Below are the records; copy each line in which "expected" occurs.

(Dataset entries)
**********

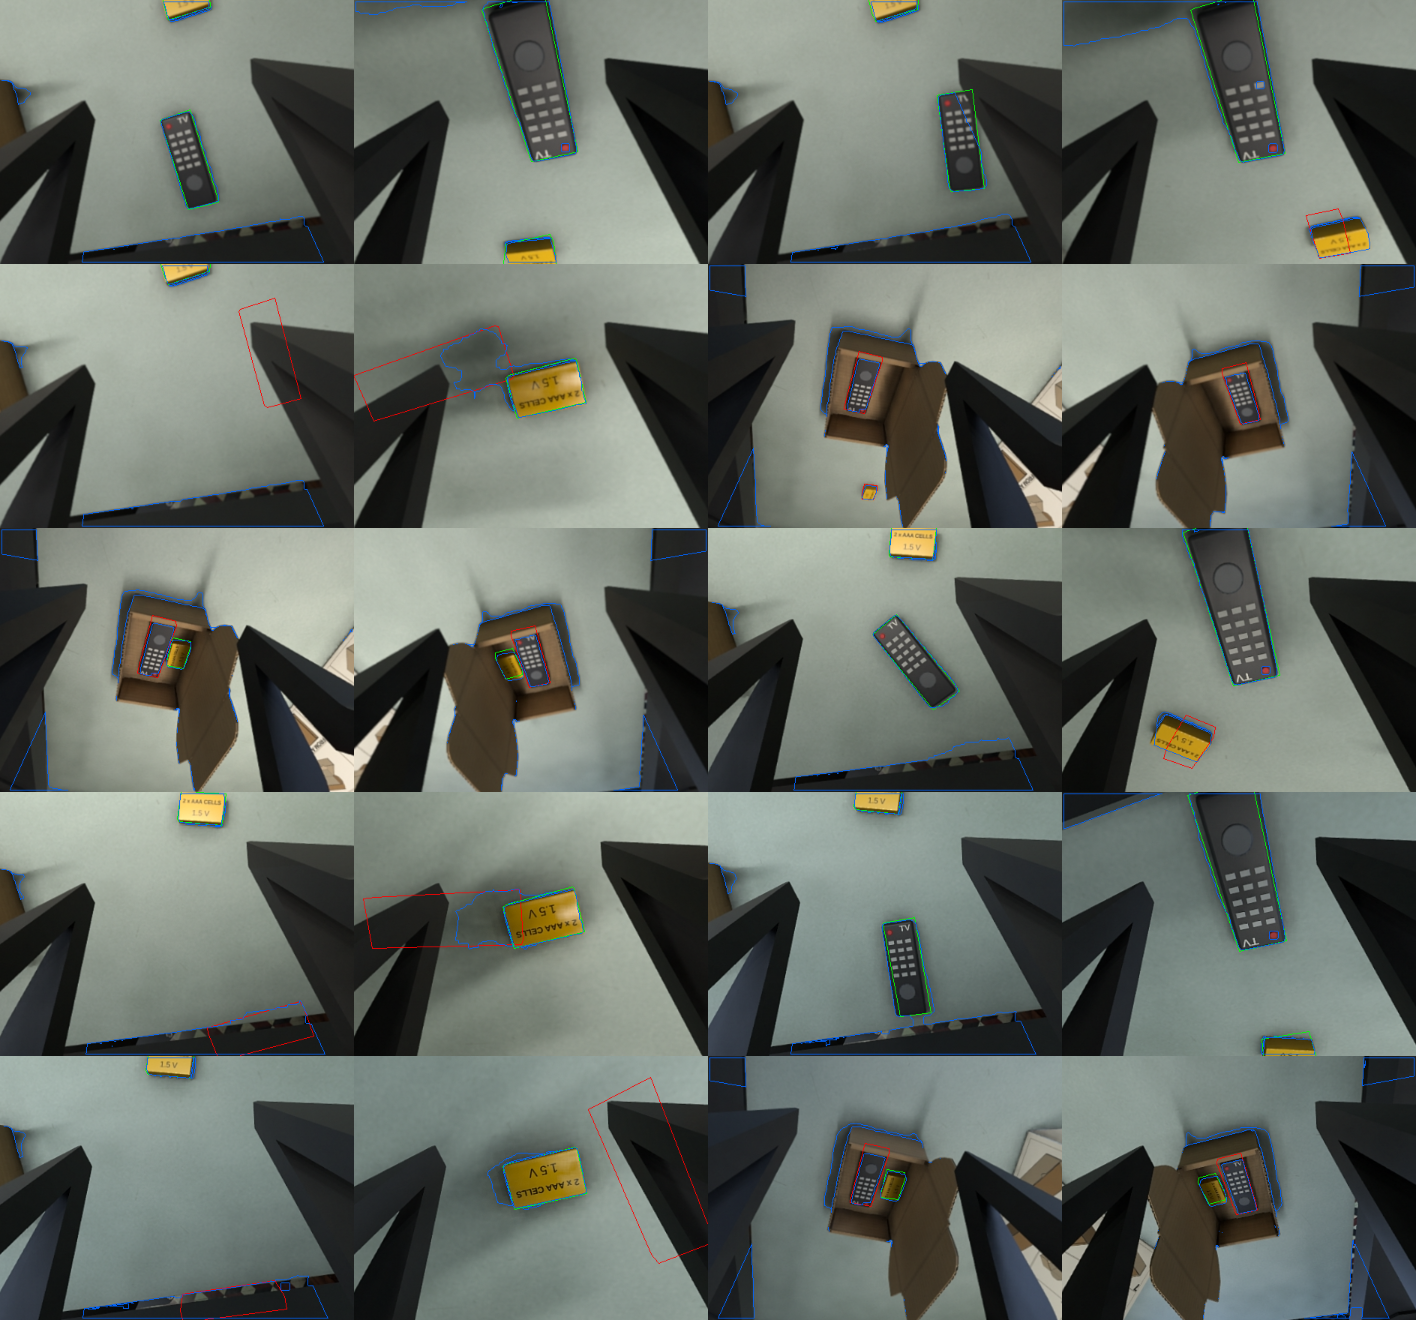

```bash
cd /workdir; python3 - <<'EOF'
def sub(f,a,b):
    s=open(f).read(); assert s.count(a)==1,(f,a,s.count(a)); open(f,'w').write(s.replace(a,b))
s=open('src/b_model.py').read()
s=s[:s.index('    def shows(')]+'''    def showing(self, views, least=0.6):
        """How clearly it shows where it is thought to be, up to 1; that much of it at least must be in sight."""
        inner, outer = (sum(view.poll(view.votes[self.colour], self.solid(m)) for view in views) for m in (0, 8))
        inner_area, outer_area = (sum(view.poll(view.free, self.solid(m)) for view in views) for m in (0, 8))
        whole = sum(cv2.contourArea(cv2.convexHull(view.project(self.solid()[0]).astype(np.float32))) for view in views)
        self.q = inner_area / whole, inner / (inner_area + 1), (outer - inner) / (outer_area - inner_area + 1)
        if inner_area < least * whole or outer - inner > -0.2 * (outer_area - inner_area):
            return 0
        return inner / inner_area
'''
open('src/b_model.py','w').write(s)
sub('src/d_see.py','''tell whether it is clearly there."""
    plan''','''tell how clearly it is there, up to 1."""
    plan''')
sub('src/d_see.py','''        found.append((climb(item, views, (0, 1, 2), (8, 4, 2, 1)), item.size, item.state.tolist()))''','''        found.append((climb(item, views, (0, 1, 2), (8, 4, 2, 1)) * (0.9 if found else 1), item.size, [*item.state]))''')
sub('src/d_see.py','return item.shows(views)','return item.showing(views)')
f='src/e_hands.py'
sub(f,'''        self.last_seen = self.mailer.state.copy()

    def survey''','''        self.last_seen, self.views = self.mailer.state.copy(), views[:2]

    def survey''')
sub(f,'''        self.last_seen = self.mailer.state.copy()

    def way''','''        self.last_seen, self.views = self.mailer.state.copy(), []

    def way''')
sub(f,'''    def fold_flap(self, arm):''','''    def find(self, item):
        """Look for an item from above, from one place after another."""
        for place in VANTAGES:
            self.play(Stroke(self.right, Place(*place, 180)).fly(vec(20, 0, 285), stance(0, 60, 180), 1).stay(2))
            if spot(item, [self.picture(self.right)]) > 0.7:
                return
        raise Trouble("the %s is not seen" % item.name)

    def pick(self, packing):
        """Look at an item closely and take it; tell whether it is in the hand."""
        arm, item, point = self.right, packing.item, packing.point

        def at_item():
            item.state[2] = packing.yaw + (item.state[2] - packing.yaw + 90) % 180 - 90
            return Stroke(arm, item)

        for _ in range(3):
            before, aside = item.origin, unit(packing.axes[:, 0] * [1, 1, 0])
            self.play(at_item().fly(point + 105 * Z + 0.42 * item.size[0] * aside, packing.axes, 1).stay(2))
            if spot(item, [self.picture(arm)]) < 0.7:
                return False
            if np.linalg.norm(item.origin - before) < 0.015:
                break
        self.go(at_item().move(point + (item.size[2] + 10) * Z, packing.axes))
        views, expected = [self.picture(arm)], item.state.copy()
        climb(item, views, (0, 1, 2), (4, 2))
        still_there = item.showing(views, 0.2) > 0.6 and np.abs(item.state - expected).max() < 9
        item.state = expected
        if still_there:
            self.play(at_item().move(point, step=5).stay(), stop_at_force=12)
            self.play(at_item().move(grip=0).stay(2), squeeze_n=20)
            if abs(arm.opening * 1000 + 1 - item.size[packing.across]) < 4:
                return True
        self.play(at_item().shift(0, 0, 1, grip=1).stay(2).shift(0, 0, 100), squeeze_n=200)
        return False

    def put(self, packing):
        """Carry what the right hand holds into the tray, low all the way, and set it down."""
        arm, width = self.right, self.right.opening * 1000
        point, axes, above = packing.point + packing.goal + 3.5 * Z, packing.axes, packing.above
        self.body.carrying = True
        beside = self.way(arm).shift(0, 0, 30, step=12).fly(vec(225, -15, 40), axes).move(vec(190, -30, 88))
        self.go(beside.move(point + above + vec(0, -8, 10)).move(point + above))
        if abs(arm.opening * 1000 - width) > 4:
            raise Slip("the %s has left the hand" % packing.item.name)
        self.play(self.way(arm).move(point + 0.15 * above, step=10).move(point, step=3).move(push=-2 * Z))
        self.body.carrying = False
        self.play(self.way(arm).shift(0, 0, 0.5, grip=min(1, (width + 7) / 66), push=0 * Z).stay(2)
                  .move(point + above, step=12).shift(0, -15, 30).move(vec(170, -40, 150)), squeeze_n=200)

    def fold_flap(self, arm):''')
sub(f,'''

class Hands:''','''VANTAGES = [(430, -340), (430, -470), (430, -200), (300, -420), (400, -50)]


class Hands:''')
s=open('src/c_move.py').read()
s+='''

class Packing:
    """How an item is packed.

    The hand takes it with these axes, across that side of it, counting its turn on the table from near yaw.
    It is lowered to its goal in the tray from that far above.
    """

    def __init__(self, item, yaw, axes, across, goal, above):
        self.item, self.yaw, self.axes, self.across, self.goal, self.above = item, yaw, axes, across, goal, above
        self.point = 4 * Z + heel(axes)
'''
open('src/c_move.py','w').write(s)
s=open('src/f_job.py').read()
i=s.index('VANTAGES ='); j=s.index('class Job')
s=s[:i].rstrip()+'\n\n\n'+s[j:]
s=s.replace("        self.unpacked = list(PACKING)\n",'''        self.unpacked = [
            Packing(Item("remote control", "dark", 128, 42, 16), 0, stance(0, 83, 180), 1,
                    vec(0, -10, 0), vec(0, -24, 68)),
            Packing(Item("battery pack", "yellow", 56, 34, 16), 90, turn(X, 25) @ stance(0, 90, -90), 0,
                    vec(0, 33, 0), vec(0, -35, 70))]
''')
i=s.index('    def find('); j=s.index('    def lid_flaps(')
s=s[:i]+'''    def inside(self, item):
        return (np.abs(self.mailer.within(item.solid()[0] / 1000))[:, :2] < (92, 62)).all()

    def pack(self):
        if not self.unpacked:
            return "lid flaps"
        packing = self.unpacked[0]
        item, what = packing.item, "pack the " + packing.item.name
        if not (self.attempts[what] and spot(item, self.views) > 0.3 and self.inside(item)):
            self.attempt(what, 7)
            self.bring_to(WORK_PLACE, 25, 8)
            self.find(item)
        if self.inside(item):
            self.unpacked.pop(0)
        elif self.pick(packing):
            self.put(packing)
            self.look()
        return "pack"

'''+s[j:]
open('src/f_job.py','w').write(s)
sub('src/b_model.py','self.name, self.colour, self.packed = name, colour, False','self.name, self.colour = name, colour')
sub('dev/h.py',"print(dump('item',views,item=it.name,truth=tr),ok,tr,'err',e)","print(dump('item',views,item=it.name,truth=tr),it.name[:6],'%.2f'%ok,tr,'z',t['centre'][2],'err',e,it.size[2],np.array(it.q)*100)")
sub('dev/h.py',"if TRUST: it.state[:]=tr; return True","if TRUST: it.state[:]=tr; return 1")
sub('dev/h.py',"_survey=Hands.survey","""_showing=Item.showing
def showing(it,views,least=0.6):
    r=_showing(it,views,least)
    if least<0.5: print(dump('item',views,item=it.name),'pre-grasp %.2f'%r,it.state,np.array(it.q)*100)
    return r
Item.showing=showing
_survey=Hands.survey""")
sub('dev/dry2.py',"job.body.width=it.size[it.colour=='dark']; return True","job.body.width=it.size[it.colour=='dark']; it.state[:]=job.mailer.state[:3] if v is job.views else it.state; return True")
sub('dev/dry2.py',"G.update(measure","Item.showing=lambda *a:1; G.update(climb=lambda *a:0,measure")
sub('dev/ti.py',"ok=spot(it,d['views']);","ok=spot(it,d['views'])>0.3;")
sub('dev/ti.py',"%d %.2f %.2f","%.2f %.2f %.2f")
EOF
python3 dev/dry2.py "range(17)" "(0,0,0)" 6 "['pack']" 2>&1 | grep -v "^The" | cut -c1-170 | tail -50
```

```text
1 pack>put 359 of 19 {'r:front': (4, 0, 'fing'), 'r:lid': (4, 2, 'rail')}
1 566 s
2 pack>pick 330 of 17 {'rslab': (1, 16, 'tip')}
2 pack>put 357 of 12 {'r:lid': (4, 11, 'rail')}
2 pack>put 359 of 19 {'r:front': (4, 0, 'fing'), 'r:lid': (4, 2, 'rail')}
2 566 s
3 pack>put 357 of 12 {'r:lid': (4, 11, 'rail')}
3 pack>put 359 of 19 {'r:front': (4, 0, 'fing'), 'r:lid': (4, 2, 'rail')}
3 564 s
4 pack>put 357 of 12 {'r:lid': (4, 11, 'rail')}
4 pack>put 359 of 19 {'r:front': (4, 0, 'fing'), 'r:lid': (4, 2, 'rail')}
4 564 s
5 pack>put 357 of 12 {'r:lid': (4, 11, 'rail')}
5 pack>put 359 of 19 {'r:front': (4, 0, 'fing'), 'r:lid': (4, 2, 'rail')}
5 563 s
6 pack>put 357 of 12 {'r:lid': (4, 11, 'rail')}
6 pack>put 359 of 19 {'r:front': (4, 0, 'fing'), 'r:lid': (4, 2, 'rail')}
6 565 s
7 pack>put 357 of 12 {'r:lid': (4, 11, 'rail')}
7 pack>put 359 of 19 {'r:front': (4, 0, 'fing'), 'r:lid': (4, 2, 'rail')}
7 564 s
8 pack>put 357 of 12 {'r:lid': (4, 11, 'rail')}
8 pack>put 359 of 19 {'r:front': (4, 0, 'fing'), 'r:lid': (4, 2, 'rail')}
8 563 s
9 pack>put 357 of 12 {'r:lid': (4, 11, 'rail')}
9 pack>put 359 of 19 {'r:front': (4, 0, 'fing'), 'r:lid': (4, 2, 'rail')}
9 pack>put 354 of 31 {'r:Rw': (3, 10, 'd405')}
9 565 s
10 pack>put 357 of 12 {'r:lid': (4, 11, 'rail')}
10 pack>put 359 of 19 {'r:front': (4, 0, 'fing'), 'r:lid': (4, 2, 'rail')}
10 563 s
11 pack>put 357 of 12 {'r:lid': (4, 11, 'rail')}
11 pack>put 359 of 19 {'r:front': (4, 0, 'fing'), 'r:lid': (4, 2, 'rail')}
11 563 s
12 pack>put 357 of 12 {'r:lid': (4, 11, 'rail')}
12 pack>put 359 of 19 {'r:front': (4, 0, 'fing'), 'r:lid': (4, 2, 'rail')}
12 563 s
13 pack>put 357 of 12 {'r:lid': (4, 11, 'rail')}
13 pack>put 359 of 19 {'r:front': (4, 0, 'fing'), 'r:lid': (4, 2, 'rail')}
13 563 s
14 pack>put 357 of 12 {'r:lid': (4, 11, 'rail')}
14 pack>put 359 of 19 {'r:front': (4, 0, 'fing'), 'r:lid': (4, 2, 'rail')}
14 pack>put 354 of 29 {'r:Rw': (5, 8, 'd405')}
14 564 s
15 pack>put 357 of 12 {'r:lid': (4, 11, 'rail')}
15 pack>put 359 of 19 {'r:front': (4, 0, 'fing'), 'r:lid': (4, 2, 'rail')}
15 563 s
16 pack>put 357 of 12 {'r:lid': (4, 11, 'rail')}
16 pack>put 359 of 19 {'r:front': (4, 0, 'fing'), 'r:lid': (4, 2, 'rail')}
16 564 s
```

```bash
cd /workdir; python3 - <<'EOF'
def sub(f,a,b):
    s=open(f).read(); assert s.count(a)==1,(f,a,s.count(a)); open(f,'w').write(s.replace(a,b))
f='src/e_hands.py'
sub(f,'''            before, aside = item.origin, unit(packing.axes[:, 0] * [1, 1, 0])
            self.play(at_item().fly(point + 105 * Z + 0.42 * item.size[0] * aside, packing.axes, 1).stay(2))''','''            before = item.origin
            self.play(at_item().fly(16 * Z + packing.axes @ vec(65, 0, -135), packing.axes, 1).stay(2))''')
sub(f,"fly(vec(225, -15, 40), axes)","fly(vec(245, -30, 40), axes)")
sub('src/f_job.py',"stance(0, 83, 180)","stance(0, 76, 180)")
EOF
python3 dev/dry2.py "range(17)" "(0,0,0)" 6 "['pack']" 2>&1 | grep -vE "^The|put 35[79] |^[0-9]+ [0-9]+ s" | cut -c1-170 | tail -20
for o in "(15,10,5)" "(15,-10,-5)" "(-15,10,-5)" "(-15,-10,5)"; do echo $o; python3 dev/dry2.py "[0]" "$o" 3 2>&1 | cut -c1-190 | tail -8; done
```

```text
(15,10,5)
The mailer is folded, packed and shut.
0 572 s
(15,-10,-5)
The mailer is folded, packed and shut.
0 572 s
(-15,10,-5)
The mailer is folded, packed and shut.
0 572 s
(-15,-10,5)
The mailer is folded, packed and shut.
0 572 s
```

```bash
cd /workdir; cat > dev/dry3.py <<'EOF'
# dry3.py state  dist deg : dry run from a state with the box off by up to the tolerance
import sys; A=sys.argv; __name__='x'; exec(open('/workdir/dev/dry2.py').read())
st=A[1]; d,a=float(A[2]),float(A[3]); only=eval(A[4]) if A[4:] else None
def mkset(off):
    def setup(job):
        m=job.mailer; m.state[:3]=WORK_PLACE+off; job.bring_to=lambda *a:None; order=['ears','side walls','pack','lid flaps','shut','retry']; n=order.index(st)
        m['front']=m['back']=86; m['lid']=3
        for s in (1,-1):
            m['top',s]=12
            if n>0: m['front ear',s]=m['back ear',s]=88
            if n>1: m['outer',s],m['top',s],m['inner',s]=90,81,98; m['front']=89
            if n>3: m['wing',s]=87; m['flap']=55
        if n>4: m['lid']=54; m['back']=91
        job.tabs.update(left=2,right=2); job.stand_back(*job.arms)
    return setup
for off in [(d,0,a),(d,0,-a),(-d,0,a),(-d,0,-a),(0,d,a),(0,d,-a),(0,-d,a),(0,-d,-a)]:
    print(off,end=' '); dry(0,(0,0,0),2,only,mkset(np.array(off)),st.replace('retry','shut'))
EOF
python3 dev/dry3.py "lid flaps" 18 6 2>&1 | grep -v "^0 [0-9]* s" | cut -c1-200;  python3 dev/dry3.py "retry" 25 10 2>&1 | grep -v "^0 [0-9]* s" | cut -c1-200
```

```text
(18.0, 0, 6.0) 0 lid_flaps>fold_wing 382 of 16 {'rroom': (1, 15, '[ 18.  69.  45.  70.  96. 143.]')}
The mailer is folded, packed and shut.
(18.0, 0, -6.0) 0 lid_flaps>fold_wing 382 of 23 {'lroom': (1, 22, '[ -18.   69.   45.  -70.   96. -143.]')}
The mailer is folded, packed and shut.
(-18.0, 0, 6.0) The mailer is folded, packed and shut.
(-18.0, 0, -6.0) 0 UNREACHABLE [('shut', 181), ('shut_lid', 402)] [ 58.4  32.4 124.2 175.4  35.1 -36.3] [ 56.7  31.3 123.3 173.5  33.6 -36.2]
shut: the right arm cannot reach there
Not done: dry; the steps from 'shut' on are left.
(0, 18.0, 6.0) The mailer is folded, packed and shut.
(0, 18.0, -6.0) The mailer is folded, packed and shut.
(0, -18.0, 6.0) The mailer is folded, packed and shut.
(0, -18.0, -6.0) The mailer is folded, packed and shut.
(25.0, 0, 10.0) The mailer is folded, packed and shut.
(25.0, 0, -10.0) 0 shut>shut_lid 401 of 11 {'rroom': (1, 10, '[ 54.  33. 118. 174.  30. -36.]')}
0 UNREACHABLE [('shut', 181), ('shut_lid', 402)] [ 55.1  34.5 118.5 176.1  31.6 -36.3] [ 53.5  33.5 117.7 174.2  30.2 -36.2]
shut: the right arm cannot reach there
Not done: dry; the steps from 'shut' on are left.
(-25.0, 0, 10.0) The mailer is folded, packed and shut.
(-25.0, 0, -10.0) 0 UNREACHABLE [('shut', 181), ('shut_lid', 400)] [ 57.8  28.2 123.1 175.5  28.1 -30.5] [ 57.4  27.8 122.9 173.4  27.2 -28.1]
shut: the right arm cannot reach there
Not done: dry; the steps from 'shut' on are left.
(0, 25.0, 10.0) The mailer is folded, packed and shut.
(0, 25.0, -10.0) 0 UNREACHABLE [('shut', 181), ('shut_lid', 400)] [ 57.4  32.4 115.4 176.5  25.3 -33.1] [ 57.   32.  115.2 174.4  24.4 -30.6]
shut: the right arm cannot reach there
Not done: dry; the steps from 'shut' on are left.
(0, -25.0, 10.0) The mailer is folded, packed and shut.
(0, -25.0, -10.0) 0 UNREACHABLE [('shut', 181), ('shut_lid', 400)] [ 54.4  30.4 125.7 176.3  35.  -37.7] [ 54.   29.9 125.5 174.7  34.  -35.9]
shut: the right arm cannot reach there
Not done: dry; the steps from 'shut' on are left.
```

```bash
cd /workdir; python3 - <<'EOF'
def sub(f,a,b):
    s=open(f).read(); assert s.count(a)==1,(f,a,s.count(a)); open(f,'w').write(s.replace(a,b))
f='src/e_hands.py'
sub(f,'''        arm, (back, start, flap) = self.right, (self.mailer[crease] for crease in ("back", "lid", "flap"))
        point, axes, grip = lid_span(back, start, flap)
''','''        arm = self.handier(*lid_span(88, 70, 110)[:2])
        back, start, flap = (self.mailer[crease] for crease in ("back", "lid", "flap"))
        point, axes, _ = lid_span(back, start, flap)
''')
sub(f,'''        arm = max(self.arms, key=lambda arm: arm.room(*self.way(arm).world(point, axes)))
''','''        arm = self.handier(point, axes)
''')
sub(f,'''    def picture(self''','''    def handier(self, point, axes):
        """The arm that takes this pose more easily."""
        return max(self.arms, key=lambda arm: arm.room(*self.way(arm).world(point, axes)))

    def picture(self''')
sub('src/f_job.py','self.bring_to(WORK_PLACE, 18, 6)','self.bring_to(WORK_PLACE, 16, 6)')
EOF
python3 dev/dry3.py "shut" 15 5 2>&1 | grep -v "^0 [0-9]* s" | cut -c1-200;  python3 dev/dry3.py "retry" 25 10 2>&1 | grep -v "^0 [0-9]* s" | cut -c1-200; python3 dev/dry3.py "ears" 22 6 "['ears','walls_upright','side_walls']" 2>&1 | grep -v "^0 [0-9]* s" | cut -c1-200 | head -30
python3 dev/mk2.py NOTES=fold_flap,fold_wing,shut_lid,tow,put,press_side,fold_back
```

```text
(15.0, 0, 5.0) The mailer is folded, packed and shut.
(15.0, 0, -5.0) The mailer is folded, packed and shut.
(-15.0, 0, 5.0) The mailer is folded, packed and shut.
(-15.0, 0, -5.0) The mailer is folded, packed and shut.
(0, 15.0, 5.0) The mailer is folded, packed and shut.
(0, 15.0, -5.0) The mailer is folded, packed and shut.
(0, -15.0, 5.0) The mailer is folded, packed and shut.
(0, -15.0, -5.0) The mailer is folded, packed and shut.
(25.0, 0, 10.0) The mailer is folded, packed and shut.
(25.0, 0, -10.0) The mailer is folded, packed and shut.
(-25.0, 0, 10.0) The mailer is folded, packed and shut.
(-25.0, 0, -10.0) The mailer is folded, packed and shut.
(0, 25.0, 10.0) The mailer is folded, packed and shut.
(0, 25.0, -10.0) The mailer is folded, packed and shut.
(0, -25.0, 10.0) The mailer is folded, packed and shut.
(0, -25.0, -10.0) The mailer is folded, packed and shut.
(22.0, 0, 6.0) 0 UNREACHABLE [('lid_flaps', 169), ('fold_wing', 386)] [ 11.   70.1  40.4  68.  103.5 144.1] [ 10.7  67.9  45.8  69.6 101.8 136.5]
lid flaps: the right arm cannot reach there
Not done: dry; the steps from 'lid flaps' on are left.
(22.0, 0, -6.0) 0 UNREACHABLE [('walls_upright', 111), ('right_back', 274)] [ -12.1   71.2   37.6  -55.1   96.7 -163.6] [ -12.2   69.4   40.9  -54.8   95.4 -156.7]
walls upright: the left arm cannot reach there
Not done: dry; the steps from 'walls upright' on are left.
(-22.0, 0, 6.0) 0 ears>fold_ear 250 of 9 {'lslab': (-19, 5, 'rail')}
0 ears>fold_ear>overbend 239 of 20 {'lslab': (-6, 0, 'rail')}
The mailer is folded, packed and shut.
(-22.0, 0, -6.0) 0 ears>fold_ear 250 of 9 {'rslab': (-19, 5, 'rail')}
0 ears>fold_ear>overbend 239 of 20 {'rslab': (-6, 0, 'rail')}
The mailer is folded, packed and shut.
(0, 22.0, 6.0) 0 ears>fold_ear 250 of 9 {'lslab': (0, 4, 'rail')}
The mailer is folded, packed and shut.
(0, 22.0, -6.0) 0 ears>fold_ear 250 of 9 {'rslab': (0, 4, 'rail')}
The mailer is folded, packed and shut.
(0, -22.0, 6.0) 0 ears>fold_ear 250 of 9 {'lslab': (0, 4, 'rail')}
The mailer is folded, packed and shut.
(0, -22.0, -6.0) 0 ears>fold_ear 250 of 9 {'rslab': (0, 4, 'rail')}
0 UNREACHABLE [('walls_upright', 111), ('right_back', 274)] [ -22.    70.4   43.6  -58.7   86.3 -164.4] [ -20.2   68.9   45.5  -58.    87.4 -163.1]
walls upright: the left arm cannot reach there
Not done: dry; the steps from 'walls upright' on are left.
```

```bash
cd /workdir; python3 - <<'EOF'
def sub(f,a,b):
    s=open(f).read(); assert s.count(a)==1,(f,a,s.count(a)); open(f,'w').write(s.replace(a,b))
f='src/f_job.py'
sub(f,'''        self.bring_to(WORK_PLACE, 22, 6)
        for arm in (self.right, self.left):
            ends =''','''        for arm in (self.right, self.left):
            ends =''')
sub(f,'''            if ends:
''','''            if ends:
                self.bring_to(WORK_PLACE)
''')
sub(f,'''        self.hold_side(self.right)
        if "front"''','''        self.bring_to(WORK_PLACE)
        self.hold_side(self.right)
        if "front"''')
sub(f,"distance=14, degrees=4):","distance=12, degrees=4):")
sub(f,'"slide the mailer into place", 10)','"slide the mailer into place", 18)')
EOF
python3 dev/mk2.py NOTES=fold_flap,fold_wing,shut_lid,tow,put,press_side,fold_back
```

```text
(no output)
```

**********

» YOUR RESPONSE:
        views, expected = [self.picture(arm)], item.state.copy()
        still_there = item.showing(views, 0.2) > 0.6 and np.abs(item.state - expected).max() < 9
        item.state = expected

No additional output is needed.